Queenie Tan (@investwithqueenie) who has 65,000 followers on TikTok, 21,100 on Instagram and 17,000 subscribers on YouTube, is among the finfluencers who withdrew from the conference.
Ms Tan, 24, did not want to discuss why she decided to pull out of the event but she did sum up the motivations of the finfluencers The Market Herald spoke to for this story.
“We are coming from a genuine place and want to help our followers,” she said, adding that finfluencers could play a positive role on social media.
“There’s a lot of financial hardship and finfluencers can show that it’s cool to save, not just spend money on expensive products like some other influencers encourage,” she said.

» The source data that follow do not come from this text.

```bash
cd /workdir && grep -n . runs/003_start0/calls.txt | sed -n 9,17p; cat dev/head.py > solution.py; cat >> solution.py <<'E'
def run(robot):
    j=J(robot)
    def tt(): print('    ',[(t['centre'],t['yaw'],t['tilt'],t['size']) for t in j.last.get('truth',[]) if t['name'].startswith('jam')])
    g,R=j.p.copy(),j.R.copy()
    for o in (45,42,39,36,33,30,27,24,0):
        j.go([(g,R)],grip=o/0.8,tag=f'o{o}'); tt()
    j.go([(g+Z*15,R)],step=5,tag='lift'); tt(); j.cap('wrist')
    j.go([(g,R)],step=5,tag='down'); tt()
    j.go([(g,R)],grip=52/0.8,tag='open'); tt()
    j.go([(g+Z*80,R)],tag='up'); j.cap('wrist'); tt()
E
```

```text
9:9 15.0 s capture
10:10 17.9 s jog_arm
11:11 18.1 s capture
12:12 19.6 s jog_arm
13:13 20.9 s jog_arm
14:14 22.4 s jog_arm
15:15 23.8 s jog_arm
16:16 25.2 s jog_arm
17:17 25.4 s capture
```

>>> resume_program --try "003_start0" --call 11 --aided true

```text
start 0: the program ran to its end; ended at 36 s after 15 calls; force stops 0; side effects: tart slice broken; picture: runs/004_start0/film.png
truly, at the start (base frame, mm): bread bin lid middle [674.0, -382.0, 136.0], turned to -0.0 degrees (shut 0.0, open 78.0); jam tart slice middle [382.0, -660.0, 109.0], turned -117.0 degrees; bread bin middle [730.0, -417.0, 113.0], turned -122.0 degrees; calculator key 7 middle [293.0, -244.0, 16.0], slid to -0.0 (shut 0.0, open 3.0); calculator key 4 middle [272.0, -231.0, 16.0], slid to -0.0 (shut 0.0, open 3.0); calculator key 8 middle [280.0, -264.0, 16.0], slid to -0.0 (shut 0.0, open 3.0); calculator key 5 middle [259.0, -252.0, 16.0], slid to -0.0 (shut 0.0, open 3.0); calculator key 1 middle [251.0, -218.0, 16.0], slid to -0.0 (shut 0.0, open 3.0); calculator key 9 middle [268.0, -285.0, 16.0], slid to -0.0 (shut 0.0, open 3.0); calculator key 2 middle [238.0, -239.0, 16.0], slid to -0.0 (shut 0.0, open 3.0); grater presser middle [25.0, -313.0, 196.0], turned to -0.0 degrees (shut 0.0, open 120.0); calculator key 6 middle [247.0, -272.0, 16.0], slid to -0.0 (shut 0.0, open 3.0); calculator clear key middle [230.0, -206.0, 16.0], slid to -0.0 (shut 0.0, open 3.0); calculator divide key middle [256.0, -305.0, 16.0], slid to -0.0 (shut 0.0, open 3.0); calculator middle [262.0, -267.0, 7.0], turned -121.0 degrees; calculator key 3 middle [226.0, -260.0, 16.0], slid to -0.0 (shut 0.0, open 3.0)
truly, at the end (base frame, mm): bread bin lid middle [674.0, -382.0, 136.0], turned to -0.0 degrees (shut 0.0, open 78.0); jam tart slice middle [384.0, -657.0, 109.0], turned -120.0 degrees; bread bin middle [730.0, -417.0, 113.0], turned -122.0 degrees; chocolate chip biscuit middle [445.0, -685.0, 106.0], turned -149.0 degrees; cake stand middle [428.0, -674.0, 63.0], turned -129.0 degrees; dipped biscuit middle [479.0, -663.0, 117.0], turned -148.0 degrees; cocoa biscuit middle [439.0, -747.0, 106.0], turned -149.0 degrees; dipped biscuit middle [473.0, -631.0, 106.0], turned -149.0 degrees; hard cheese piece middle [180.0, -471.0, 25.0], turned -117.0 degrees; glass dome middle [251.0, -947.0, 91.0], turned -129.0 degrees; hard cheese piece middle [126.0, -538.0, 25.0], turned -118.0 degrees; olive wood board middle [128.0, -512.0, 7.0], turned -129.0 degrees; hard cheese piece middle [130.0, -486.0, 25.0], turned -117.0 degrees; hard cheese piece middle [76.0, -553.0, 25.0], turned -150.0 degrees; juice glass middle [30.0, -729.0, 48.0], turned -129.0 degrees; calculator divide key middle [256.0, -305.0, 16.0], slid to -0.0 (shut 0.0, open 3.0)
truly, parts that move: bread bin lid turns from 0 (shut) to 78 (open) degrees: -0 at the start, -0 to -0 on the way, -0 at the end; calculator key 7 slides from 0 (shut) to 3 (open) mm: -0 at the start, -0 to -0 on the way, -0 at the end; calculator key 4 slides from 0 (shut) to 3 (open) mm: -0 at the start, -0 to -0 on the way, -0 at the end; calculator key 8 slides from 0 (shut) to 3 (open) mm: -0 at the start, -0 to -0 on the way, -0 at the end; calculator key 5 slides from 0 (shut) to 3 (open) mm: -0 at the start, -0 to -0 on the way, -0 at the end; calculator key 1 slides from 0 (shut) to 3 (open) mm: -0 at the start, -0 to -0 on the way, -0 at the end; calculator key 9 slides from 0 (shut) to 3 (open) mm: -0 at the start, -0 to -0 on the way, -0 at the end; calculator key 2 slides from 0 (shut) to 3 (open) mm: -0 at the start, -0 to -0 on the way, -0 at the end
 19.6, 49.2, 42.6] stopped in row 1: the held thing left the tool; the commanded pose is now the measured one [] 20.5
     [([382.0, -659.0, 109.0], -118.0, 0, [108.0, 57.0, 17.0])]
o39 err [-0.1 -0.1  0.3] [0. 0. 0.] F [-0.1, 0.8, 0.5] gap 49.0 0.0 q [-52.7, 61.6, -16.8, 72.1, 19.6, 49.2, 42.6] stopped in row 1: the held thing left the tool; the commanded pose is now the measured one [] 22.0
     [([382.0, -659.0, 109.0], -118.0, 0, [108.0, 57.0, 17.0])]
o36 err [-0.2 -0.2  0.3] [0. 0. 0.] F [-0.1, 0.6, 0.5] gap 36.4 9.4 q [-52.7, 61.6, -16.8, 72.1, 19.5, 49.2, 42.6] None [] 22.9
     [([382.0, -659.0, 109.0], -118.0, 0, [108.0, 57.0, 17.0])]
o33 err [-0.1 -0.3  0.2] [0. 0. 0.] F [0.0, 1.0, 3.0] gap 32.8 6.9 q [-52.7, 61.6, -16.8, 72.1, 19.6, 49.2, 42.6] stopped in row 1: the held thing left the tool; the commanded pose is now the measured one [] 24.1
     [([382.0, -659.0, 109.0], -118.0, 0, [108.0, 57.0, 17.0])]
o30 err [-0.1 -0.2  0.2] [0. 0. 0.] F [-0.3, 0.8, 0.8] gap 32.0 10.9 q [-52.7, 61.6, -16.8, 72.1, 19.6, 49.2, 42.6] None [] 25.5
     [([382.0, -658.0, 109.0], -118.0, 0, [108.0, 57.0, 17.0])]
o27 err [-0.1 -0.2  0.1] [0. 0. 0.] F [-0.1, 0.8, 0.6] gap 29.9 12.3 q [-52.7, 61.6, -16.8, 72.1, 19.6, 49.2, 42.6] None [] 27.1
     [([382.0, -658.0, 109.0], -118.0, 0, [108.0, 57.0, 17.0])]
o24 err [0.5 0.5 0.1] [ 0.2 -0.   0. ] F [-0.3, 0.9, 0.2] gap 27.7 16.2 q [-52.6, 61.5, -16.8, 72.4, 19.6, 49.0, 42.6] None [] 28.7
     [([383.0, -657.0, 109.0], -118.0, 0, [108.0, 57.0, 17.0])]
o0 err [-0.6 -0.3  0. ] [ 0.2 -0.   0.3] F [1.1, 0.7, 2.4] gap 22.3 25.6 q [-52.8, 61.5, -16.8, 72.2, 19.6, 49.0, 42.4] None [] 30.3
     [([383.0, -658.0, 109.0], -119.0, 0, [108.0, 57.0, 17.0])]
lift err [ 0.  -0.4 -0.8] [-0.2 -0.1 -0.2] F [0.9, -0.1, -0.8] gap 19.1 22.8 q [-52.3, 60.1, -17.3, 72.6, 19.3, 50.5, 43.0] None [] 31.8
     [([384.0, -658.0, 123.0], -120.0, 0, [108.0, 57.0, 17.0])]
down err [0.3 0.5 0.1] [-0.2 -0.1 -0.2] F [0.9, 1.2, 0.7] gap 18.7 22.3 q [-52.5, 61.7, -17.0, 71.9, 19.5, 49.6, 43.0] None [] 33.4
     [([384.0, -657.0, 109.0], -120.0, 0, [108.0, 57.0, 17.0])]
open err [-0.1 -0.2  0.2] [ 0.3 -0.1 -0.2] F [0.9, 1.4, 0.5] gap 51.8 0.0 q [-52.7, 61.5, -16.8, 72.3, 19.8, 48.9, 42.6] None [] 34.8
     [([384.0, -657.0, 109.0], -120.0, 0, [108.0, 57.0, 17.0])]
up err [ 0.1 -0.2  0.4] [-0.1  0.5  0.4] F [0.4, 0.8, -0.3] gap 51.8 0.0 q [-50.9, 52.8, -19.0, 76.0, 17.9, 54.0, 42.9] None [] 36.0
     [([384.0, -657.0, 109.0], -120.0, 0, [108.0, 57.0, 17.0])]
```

Additionally, The Market Herald confirmed last week that TCN did not ask some finfluencers if they held an Australian Financial Services Licence (AFSL) or understood the licensing issues of offering financial advice
An AFSL allows a person to provide financial product advice as opposed to financial advice that is general and easily verifiable.
MarketLit carried a disclaimer about the advice shared at the conference and told The Market Herald : “Every market expert and financial influencer was asked to only discuss personal experience, not provide financial advice”.
However, the finfluencers The Market Herald spoke to said there was no discussion or information provided about possible liability issues that could be faced by the young speakers targeted by TCN.
This has come to light at a time when financial services watchdog ASIC has been stepping up its monitoring of unlicensed financial product advice, according to Emma Johnsen, senior associate at Sydney law firm Marque.
“ASIC has been making more announcements as warnings and has been maintaining a hard line towards unlicensed financial product advice,” Ms Johnsen said.
“There have been more complaints from individual investors since the start of the pandemic and finfluencers are definitely on ASIC’s radar.”
Marque partner Nathan Mattock said that if the influencer recommended a financial product, this would come within ASIC’s remit.
“If unlicensed online investment advice is provided without an Australian Financial Services Licence (AFSL), the individual could be found to be given unlicensed advice and be prosecuted by ASIC,” Mr Mattock said.
“Holding yourself out as a financial adviser without an AFSL can lead to a fine of up to A$133,200 and a possible prison sentence of up to five years.”